This isn't real, raced through Malcolm's mind as he stared into Watkins whiskered face. It isn't real.

It couldn't be.

There was no possible way Watkins could be there.

He's not here, Malcolm decided as the shadow creatures laughed and jeered. He's not here.

He repeated the words until they became just another in a long line of never-ending loops he couldn't shut off no matter how hard he —and the litany of drugs he swallowed on a daily basis — tried.

This was just another of his hallucinations.
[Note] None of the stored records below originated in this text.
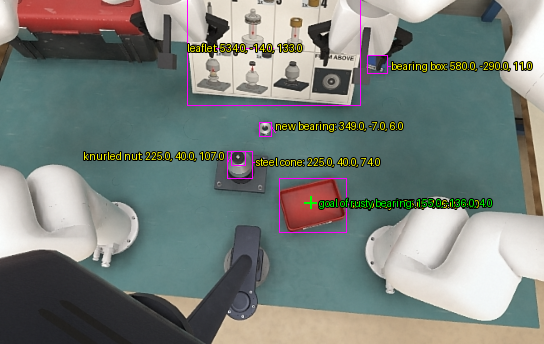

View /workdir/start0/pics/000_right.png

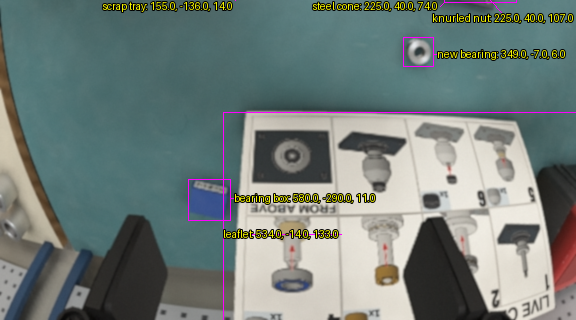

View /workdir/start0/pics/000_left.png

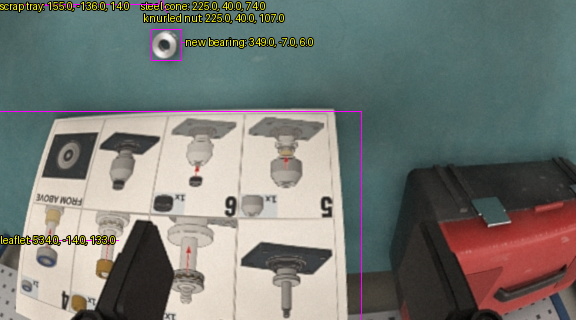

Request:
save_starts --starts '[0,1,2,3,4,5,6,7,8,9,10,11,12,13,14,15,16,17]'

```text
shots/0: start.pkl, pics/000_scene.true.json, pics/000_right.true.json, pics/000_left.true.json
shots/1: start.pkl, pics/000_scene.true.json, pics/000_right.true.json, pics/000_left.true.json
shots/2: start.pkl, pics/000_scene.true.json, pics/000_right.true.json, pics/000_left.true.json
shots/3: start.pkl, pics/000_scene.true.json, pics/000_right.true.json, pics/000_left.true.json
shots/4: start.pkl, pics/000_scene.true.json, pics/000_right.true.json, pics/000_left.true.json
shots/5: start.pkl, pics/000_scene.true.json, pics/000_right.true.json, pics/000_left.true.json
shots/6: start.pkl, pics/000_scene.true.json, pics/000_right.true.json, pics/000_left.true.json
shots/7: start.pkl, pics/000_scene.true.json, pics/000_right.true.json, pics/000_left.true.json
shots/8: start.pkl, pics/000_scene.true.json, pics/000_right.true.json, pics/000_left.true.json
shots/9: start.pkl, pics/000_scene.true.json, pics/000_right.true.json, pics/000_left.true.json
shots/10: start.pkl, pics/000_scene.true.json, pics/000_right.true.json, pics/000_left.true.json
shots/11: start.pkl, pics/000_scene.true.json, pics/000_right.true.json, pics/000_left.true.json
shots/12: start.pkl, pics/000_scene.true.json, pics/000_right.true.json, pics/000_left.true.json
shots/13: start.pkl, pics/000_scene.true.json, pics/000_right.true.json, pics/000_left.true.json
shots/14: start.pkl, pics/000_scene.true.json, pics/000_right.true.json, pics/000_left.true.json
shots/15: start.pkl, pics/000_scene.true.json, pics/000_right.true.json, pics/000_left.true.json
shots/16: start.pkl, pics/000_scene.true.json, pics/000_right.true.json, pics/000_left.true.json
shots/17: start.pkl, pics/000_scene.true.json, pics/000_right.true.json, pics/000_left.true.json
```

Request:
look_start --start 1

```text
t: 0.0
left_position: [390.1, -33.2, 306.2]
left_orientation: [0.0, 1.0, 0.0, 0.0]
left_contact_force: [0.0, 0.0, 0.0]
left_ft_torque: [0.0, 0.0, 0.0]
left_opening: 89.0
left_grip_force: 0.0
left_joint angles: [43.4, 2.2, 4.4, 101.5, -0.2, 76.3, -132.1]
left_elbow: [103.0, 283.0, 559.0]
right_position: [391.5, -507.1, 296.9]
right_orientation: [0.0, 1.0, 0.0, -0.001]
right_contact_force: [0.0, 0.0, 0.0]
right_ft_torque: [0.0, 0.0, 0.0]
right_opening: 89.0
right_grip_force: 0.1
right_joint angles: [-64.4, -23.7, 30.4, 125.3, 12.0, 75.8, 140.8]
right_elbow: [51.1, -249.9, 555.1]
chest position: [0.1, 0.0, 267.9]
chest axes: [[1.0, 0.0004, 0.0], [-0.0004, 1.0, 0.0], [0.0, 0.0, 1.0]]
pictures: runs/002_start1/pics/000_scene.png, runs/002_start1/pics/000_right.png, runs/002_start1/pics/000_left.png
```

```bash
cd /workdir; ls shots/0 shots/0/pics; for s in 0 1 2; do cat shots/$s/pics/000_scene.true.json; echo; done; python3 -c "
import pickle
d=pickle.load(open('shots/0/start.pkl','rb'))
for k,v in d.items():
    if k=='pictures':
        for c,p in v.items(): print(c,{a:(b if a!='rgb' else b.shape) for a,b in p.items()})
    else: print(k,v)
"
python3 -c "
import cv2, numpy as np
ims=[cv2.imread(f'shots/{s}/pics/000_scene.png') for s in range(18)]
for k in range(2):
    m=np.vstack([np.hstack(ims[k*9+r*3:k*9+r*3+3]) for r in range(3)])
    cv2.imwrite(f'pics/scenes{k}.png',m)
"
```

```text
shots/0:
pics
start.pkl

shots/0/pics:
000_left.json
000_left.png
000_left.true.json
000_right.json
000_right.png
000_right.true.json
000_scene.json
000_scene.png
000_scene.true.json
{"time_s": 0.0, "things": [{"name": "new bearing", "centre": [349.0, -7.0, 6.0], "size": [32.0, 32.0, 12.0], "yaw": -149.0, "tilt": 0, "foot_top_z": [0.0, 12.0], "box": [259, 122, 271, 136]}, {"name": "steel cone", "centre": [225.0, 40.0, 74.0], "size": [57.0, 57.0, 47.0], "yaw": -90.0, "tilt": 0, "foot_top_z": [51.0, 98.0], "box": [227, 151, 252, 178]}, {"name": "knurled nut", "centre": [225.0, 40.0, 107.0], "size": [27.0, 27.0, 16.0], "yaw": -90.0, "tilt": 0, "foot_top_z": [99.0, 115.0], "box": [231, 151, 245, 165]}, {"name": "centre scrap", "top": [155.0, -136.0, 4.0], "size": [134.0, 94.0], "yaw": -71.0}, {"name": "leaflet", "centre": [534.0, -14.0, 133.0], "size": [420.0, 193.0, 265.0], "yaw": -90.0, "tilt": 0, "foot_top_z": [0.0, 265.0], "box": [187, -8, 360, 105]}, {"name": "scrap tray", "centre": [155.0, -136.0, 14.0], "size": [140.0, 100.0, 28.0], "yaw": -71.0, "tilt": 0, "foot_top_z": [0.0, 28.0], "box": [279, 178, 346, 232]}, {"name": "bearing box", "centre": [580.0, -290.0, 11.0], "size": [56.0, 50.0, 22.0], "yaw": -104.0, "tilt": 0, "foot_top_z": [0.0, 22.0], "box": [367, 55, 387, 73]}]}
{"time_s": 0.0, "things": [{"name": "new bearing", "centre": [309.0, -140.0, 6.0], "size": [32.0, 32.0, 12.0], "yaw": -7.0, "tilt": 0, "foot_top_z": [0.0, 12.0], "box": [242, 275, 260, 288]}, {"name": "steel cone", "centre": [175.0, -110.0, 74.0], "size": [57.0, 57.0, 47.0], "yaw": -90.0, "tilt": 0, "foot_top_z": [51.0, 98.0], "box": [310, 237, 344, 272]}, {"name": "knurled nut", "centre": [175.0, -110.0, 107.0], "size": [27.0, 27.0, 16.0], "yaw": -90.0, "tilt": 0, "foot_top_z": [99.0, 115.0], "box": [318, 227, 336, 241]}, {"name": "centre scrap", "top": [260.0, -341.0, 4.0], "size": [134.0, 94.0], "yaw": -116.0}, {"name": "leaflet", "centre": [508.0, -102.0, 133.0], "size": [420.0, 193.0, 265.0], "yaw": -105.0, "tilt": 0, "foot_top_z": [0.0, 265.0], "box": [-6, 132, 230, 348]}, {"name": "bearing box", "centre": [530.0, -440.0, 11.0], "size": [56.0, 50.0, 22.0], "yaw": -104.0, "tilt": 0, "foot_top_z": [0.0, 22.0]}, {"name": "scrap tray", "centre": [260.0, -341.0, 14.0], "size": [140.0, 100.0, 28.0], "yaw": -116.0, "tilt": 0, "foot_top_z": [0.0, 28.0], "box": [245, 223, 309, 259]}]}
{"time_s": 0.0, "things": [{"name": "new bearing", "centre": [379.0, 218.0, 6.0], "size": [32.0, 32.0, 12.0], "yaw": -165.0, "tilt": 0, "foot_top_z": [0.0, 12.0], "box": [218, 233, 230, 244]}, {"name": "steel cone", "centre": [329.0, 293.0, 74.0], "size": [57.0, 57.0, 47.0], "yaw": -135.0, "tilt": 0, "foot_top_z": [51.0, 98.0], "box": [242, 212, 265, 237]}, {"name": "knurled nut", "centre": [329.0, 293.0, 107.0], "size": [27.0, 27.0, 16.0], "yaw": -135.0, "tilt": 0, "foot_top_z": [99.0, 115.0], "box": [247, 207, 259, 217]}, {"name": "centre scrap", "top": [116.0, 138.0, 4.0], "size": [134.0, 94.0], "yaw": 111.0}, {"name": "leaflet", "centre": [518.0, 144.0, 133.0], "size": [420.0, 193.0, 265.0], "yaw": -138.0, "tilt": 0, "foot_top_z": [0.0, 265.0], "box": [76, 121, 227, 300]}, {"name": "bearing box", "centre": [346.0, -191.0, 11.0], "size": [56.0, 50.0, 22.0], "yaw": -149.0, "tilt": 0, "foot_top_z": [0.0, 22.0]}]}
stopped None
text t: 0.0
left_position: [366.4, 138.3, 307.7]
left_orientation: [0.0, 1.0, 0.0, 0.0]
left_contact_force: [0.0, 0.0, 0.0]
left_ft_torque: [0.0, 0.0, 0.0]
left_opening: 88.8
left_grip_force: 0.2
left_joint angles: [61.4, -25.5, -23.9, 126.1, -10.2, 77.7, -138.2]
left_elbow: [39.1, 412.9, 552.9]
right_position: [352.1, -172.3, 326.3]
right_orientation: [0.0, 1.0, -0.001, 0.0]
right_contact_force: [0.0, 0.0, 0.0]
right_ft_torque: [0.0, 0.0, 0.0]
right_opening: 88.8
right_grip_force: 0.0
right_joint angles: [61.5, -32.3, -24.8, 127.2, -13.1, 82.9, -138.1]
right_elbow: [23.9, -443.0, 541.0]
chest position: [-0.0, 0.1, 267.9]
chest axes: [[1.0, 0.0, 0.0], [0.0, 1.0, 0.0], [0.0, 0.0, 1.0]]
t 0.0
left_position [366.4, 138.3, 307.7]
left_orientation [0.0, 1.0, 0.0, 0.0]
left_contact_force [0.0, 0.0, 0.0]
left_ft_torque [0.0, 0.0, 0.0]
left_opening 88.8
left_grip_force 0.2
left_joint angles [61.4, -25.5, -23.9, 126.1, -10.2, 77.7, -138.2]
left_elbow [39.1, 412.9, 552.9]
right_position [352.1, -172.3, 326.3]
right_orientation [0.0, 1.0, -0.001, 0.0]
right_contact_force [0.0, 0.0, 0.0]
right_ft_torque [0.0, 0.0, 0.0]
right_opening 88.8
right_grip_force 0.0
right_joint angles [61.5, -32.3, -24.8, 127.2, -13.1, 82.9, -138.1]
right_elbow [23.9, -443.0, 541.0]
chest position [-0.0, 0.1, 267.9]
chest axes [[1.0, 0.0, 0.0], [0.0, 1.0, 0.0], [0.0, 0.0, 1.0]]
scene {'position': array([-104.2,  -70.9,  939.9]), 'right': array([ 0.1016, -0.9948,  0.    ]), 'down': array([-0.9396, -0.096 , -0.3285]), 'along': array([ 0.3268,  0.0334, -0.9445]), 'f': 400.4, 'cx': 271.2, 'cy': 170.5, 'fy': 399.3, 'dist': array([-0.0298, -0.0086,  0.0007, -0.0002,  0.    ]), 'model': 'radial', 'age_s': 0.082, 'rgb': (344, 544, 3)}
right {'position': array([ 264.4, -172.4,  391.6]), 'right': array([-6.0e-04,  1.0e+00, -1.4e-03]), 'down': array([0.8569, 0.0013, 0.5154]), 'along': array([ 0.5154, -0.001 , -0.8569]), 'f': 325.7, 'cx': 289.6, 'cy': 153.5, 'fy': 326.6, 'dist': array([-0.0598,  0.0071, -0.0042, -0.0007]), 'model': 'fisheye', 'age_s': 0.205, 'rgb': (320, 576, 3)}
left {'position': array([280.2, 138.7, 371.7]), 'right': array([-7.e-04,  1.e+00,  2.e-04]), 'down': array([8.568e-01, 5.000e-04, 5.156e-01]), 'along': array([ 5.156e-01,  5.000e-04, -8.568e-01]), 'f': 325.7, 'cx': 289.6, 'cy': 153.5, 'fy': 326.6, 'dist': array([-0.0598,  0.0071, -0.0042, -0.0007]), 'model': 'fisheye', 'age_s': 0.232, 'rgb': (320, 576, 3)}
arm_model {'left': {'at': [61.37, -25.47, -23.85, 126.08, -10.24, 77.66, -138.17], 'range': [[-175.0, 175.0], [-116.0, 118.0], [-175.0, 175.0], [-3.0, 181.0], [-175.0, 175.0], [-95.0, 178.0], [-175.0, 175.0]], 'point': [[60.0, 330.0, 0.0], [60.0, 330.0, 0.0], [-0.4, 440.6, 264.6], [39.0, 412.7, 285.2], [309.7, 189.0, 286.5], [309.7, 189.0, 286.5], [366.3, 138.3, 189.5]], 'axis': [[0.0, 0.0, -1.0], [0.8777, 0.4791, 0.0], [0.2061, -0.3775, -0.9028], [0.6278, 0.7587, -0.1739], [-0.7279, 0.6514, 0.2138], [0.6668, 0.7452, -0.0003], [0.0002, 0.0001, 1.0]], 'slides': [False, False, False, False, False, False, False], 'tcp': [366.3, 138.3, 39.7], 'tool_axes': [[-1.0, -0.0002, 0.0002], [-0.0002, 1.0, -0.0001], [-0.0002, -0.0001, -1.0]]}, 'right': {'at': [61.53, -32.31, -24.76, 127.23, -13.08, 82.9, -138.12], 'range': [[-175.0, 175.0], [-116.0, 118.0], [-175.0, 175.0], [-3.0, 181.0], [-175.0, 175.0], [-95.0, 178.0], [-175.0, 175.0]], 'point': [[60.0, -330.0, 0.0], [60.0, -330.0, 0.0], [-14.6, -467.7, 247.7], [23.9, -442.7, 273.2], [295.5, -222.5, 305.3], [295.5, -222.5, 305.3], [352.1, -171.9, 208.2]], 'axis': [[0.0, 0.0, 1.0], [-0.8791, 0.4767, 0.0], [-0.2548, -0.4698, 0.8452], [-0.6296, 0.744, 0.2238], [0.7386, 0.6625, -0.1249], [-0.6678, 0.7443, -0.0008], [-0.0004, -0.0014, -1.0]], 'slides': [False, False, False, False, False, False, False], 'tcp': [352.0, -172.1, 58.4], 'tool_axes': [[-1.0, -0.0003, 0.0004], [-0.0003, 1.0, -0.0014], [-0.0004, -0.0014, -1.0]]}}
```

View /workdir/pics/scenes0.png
A byproduct of his grief over Eve's murder, stress from being arrested, and cracking his head on the stair outside.

John Watkins wasn't standing in front of him.

He was locked away somewhere he couldn't escape from.

Even as he tried to convince himself there was no possible way Watkins stood framed in the doorway, smiling that smile Malcolm saw whenever he closed his eyes, he knew it was a lie.

Watkins was there.

He wasn't imagining it.

Watkins was there in the cabin his father and him had brought Eve's sister, Sophie.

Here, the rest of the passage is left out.